Если хотя бы один раз, господи милосердный, если бы хотя бы один-единственный раз мой отец так поговорил со мной!
— Видишь ли, поскольку любое дело можно сделать хорошо лишь на шестьдесят — максимум на семьдесят процентов, я взвалил на себя еще и трудных детей.
— Так сказать, алиби для самого себя.
— Да, алиби, — говорит он неожиданно резко и встает. — На сегодня хватит, Оливер. Ах, да — еще одно: ты, конечно, должен будешь отогнать отсюда свою машину. Во Фридхайме есть гараж. Там ее и поставишь. Здесь у учеников нет машин. Так что и тебе не положено. Это ведь понятно, не так ли? Ты должен это правильно понять, коль скоро так много размышлял о равновесии и справедливости.

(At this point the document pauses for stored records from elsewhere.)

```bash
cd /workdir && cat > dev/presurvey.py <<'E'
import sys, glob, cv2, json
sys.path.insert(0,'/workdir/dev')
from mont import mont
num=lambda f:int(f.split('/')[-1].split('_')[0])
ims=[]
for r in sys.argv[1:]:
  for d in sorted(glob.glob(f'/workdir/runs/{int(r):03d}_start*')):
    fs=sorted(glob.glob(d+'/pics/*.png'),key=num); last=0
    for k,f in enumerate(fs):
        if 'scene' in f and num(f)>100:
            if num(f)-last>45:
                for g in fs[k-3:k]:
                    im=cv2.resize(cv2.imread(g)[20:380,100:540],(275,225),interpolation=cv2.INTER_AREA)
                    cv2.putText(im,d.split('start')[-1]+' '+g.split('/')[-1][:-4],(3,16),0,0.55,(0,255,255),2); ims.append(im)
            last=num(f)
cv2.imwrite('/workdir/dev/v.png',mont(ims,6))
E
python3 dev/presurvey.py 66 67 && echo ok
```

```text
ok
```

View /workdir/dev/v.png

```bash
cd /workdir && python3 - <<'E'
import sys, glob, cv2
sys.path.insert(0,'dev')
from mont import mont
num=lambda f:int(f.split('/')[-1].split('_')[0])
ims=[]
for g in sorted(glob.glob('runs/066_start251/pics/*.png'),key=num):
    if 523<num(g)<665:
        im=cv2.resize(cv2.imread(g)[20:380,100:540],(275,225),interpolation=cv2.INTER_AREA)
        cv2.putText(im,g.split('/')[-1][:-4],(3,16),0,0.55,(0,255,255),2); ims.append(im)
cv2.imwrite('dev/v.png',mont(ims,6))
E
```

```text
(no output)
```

Что тут возразишь? Сначала я хотел было обнаглеть. Но вместо этого говорю:
— Ясно, господин доктор, завтра я отгоню машину.
— Твои вещи уже в «Родниках». Можешь туда ехать.
— Я буду жить в «Родниках»?
— Но об этом я писал твоему отцу, не так ли?
— Да, но…
— Что «но»?
— Но я недавно разговаривал с Ханзи, который тоже живет в «Родниках». Это же дом для маленьких мальчиков.
— Да, — говорит он. — Именно поэтому ты и будешь жить там. Видишь ли, у нас принято, что в домах малышей всегда живет несколько больших детей. Они в случае чего могут помочь воспитателю. Могут смотреть за маленькими. Для этого мы, конечно, очень тщательно подбираем больших. В этом году мы отобрали тебя.
— Еще меня не зная.
— Я сделал свой выбор, когда узнал, что ты вылетел из пяти интернатов.
— Господин доктор, — говорю я, — вы умнейший человек из всех, кого я знаю.
— С этим обстоит терпимо, — отвечает он. — Очень мило с твоей стороны, что и ты так считаешь. Но скажи, как ты пришел к такому заключению?
— Это проще пареной репы. Поручая мне присматривать за малышами, вы заставляете меня взять определенные обязательства.
— Какие? — лицемерно интересуется он.